Tenho minhas ressalvas sobre a “posição” adotada e ela é condizente com a mesma estratégia aplicada pelo Discovery Institute nos EUA para tentar separar a visão teológica do DI. Eles não podem promover um debate nesse momento pois a “Sociedade” ainda não tem forças e contatos políticos.
Citam “evidências científicas” para o criacionismo… Vale lembrar que o Eberlin faz palestras literalistas, como a veracidade do Diluvio Global e nega o tempo geológico. E boa parte dos participantes do evento já assistiram sua palestra. Ele não poderia dar um tiro no pé.
No manifesto eles citam o “Criacionismo teológico”, o “Criacionismo filosófico”, mas excluem o que tratam como um “Criacionismo Cientifico”. Foi uma jogadinha certa para tentar atingir as massas e separar essas vertentes para os desavisados.
É exatamente o que vemos nos EUA desde o surgimento do DI. Estamos atrasados, mas seguindo a mesma história.
Helena Nader – professora de bioquímica da Unifesp e presidente da SBPC (19.nov, 13h07)
A laicidade do Estado brasileiro é garantida pela Constituição.
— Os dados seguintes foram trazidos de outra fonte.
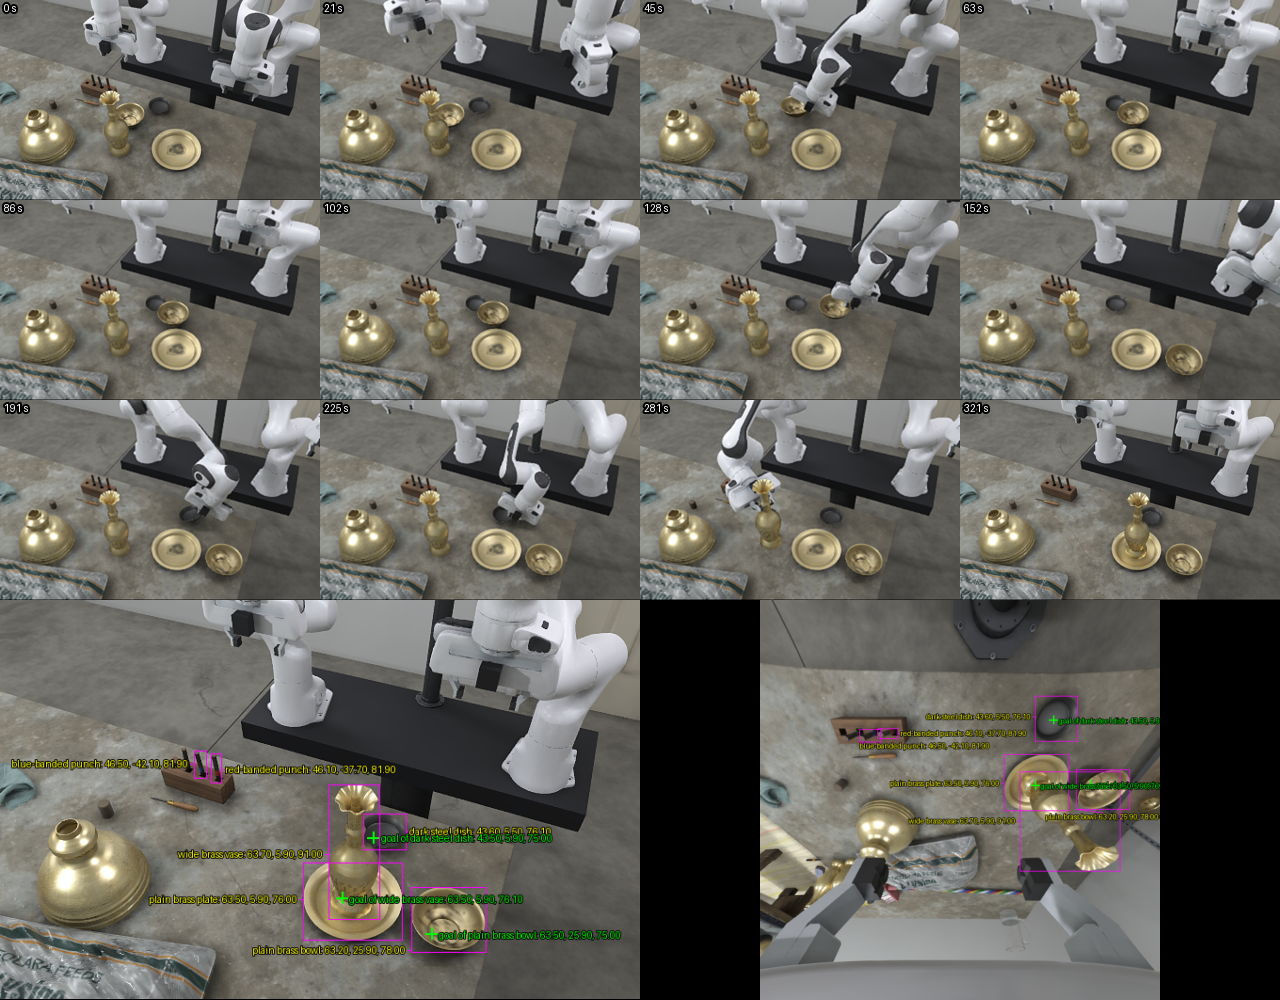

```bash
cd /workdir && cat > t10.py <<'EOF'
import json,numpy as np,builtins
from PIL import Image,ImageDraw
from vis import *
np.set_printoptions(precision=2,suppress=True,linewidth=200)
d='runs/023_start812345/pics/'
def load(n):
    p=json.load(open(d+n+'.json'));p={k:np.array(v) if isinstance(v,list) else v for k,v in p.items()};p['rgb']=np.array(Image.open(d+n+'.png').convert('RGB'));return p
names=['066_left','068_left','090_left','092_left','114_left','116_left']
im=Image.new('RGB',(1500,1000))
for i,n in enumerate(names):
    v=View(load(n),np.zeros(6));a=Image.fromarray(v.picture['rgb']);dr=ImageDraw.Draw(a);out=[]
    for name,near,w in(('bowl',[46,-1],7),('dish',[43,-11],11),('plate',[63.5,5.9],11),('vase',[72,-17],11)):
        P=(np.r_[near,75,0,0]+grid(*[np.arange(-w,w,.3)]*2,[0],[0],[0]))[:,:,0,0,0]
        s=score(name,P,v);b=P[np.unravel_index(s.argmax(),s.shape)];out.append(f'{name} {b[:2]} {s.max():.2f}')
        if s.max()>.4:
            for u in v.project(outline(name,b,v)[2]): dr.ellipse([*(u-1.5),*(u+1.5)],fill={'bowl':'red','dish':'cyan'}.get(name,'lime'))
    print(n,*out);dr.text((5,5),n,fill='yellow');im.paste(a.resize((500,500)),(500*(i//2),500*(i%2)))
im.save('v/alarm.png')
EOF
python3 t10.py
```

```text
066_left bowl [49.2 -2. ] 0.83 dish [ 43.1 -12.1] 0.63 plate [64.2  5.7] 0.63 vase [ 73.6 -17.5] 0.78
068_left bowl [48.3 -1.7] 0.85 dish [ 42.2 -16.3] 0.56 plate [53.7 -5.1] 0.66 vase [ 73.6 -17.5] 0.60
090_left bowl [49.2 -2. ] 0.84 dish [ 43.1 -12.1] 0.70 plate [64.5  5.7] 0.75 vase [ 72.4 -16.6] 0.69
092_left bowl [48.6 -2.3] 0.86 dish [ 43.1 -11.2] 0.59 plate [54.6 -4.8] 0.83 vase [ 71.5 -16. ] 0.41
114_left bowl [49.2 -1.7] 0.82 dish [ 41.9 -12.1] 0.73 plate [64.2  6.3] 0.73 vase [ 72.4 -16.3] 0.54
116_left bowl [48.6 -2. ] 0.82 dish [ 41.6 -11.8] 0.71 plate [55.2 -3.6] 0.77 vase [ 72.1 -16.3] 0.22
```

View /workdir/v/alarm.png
O criacionismo não é ciência, é religião, e por isso não é válido o argumento de que deve ser mostrado como uma teoria alternativa à evolução. Não tem cabimento misturar fé e ciência como no argumento de que que as crianças ficam “confusas” porque aprendem na escola algo diverso do que afirmam suas religiões, como consta no projeto de lei apresentado na semana passada. A SBPC se posicionará de forma contundente contra esse projeto de lei.
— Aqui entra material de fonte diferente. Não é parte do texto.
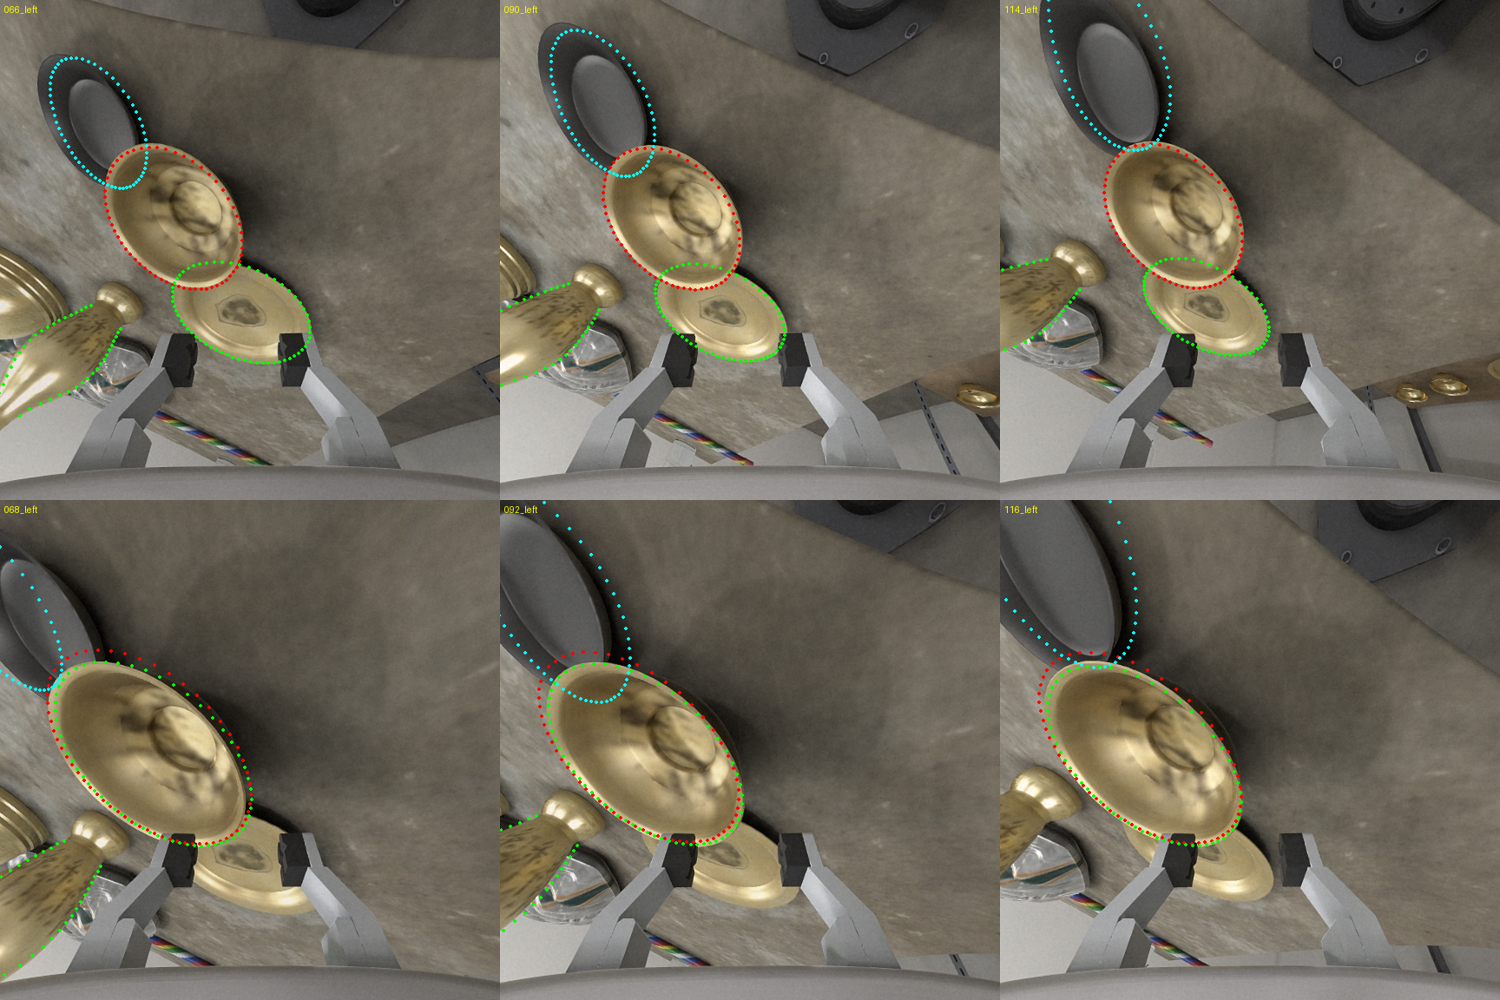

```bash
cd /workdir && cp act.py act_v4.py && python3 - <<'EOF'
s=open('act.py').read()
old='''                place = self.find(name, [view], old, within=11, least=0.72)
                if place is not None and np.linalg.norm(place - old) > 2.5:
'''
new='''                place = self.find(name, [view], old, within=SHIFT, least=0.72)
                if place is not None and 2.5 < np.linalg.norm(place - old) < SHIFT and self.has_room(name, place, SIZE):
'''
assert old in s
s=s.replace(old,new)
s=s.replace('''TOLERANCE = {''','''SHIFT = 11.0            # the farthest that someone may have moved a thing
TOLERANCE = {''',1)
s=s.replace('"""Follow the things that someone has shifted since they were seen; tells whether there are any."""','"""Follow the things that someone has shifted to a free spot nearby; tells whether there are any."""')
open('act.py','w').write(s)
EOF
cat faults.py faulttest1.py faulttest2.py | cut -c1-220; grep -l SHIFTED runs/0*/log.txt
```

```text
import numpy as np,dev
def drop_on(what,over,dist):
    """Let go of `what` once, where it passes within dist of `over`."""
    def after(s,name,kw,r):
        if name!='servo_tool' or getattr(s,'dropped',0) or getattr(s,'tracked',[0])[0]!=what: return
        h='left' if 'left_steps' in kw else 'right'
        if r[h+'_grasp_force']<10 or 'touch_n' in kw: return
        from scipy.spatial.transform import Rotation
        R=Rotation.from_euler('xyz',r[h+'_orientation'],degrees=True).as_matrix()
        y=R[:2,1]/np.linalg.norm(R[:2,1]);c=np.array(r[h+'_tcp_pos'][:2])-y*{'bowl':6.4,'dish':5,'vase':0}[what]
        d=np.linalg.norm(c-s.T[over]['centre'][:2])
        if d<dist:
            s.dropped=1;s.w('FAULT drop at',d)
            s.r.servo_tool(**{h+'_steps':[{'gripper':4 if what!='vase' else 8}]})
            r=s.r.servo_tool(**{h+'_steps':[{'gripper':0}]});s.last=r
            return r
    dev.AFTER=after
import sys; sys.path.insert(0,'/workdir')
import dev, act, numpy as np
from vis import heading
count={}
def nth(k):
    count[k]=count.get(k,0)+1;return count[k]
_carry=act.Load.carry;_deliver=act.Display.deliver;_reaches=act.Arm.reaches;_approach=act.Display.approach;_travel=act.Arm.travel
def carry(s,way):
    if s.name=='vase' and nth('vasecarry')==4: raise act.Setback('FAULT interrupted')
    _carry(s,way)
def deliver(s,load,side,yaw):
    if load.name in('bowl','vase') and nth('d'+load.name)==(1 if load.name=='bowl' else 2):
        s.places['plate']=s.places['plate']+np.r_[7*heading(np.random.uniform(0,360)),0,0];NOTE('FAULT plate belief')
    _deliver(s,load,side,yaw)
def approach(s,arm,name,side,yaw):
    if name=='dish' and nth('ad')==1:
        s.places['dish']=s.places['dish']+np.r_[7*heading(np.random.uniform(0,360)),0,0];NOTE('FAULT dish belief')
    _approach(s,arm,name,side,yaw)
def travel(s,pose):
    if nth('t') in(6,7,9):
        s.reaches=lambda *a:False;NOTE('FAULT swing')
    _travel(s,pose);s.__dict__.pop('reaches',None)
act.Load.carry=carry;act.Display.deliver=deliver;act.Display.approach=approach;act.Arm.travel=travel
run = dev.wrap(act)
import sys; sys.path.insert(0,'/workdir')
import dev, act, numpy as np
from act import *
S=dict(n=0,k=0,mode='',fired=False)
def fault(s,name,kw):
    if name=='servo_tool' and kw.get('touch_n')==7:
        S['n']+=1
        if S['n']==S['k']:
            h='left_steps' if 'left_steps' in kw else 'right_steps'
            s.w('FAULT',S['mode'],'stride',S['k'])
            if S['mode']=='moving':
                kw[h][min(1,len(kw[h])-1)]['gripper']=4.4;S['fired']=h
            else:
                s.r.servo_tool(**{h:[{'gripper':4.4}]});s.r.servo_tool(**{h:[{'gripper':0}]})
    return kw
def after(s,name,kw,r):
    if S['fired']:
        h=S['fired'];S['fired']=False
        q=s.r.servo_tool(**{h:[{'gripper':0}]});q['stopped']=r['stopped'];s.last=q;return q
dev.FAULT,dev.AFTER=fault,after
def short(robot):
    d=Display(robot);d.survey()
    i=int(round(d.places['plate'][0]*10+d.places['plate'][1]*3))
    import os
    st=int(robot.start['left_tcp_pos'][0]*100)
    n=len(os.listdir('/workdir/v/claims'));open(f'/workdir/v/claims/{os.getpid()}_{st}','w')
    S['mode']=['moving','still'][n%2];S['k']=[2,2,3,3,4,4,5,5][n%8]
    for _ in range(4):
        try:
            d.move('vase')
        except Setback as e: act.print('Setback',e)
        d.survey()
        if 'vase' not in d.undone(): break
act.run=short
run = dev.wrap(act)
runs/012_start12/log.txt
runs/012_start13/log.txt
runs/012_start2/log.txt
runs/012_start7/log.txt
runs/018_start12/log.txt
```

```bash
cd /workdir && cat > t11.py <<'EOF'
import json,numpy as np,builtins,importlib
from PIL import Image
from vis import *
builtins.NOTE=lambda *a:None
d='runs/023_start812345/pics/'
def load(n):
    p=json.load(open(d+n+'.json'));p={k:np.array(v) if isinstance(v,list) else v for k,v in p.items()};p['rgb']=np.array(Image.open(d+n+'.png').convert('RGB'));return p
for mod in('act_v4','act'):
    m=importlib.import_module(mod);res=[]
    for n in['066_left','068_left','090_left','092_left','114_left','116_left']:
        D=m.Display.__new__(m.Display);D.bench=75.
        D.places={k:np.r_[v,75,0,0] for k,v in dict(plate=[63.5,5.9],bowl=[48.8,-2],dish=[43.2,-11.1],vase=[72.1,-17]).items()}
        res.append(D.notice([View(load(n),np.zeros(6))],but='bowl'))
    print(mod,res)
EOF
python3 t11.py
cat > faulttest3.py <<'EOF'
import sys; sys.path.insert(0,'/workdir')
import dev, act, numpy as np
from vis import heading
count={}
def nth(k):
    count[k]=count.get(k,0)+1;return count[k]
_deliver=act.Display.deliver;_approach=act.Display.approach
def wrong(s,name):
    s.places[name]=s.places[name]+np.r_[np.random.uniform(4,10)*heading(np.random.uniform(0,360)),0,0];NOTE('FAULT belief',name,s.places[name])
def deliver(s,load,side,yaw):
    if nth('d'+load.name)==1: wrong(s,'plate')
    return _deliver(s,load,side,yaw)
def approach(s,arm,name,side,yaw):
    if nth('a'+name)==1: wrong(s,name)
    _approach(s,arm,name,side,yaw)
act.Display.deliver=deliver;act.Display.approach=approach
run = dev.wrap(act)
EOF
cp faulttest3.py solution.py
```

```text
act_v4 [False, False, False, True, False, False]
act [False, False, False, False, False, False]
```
Eduardo Ottoni – etólogo, professor de psicologia evolucionista e do comportamento e da cognição animal da USP (20.nov, 21h10)
Em termos metodológicos, o DI é tão anticientífico quanto o criacionismo, já que busca confirmações da crença e não o falseamento das hipóteses. O DI só não baseia argumentos no dogma, embora suas motivações venham dele. Constato que no DI há muitos químicos crentes que se aproveitam de trabalhar numa ciência intermediária entre a física e a biologia. Eles estão “superrepresentados” no DI, o que, na minha conjectura, se deve ao fato de que é bem menos inviável ser um químico criacionista que um biólogo criacionista, o que é impossível em qualquer ambiente intelectual respeitável.